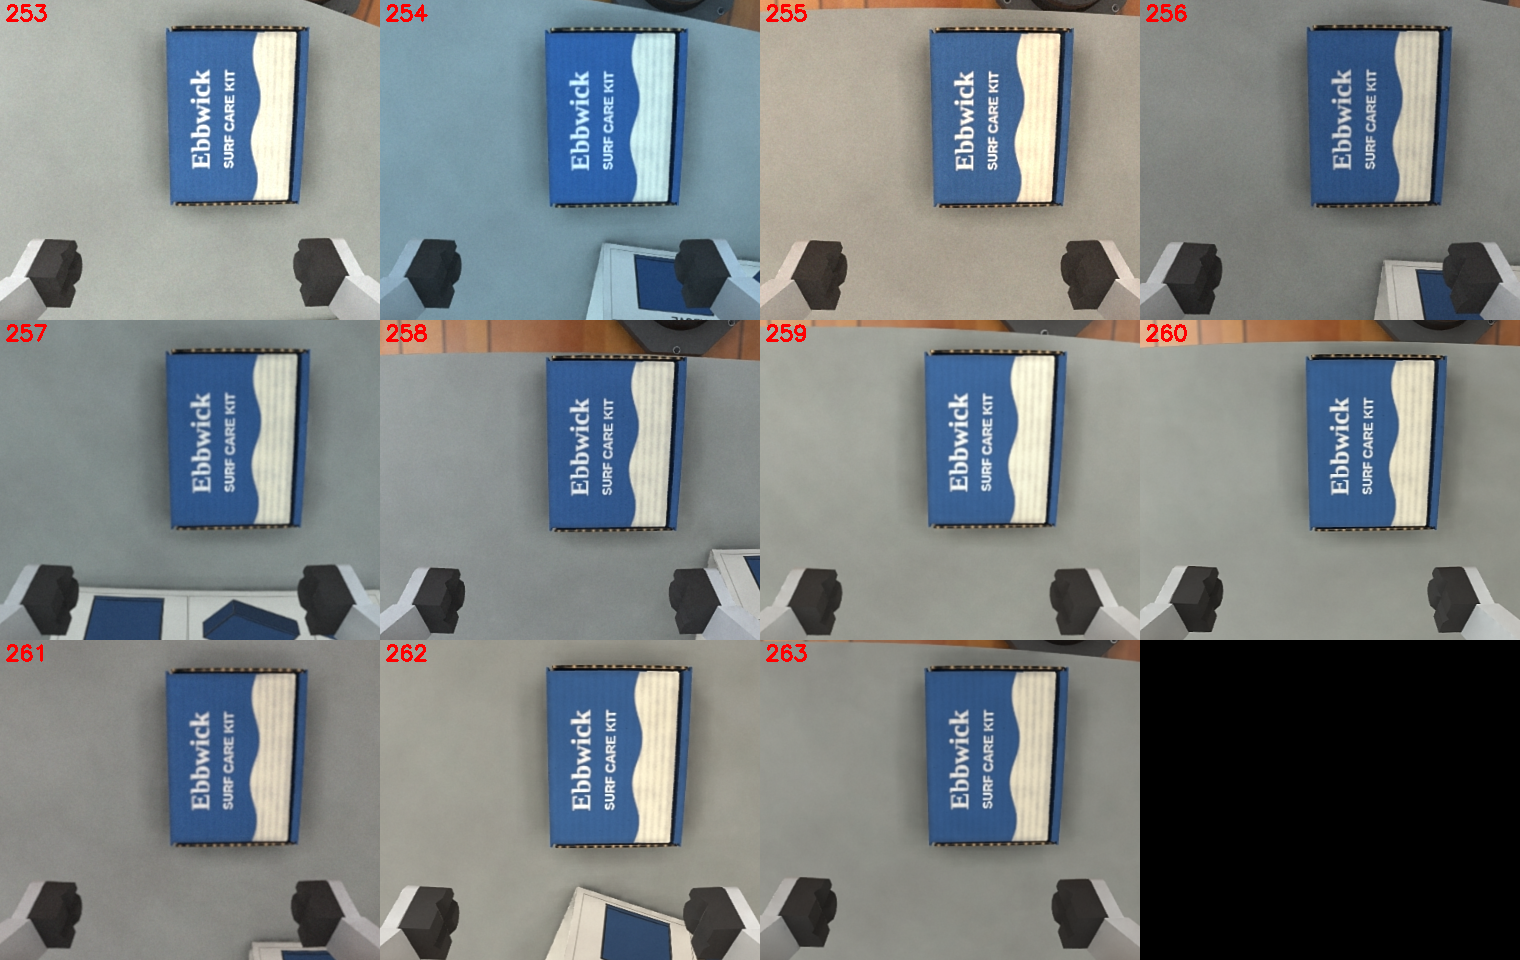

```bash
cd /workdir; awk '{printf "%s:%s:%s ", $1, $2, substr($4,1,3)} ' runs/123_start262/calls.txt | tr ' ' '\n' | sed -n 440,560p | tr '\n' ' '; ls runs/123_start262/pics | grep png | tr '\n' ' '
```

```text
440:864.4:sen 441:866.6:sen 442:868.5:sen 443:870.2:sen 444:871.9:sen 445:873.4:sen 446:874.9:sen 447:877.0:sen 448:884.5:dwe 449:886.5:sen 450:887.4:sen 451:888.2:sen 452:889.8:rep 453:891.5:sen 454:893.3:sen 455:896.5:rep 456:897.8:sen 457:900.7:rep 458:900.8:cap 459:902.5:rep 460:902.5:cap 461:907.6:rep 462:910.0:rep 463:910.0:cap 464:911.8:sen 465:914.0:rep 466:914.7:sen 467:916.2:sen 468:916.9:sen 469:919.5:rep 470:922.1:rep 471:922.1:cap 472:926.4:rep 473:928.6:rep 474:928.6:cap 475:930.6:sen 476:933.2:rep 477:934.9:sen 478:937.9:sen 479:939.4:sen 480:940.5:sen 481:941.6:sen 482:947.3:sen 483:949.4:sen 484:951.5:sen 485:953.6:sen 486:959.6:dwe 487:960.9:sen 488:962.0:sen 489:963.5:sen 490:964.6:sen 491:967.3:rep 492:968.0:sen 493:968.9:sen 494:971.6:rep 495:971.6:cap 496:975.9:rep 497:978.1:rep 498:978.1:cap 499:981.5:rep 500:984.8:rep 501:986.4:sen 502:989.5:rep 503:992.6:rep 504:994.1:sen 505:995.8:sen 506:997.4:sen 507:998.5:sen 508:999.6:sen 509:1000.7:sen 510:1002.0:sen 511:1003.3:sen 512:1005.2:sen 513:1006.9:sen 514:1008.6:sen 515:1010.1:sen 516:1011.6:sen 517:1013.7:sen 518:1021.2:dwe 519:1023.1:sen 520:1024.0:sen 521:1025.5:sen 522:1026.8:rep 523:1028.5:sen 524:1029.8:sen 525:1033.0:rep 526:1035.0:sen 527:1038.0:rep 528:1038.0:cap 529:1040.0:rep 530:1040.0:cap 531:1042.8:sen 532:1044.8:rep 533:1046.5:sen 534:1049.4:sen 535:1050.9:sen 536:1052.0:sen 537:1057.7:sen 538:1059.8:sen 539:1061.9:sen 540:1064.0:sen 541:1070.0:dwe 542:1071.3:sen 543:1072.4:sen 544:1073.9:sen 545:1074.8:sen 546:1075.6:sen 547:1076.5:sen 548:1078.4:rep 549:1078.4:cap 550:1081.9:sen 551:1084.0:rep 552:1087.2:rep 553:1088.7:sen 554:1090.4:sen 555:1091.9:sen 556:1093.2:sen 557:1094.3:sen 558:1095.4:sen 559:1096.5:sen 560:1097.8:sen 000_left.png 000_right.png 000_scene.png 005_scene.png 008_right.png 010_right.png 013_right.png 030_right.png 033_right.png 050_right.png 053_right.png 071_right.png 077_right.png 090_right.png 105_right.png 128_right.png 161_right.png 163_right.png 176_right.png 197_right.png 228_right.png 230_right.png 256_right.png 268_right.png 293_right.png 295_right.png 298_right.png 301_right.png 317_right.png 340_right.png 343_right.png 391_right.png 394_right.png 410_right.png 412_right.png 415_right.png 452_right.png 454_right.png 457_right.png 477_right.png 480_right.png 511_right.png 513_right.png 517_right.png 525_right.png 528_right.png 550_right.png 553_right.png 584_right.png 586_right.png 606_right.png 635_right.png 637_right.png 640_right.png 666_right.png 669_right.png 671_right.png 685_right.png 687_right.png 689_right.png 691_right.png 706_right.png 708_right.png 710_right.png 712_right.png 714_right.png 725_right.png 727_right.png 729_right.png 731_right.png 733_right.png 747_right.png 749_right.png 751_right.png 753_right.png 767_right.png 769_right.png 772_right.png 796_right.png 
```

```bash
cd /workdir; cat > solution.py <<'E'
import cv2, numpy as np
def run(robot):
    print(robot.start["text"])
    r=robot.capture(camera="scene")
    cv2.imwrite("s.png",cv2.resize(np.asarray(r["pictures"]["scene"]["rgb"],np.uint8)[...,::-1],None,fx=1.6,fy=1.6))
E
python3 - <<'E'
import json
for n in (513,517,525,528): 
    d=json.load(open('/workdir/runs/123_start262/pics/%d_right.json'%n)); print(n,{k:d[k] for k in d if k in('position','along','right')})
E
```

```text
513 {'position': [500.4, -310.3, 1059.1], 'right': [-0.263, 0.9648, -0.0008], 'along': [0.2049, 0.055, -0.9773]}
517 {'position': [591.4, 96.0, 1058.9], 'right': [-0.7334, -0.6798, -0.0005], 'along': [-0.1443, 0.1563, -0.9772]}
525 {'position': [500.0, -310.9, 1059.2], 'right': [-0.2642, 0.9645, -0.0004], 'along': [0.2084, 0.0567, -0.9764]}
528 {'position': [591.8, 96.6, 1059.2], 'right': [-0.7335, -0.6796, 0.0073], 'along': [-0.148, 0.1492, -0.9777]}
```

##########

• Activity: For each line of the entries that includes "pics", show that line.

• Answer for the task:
cd /workdir; awk '{printf "%s:%s:%s ", $1, $2, substr($4,1,3)} ' runs/123_start262/calls.txt | tr ' ' '\n' | sed -n 440,560p | tr '\n' ' '; ls runs/123_start262/pics | grep png | tr '\n' ' '
    d=json.load(open('/workdir/runs/123_start262/pics/%d_right.json'%n)); print(n,{k:d[k] for k in d if k in('position','along','right')})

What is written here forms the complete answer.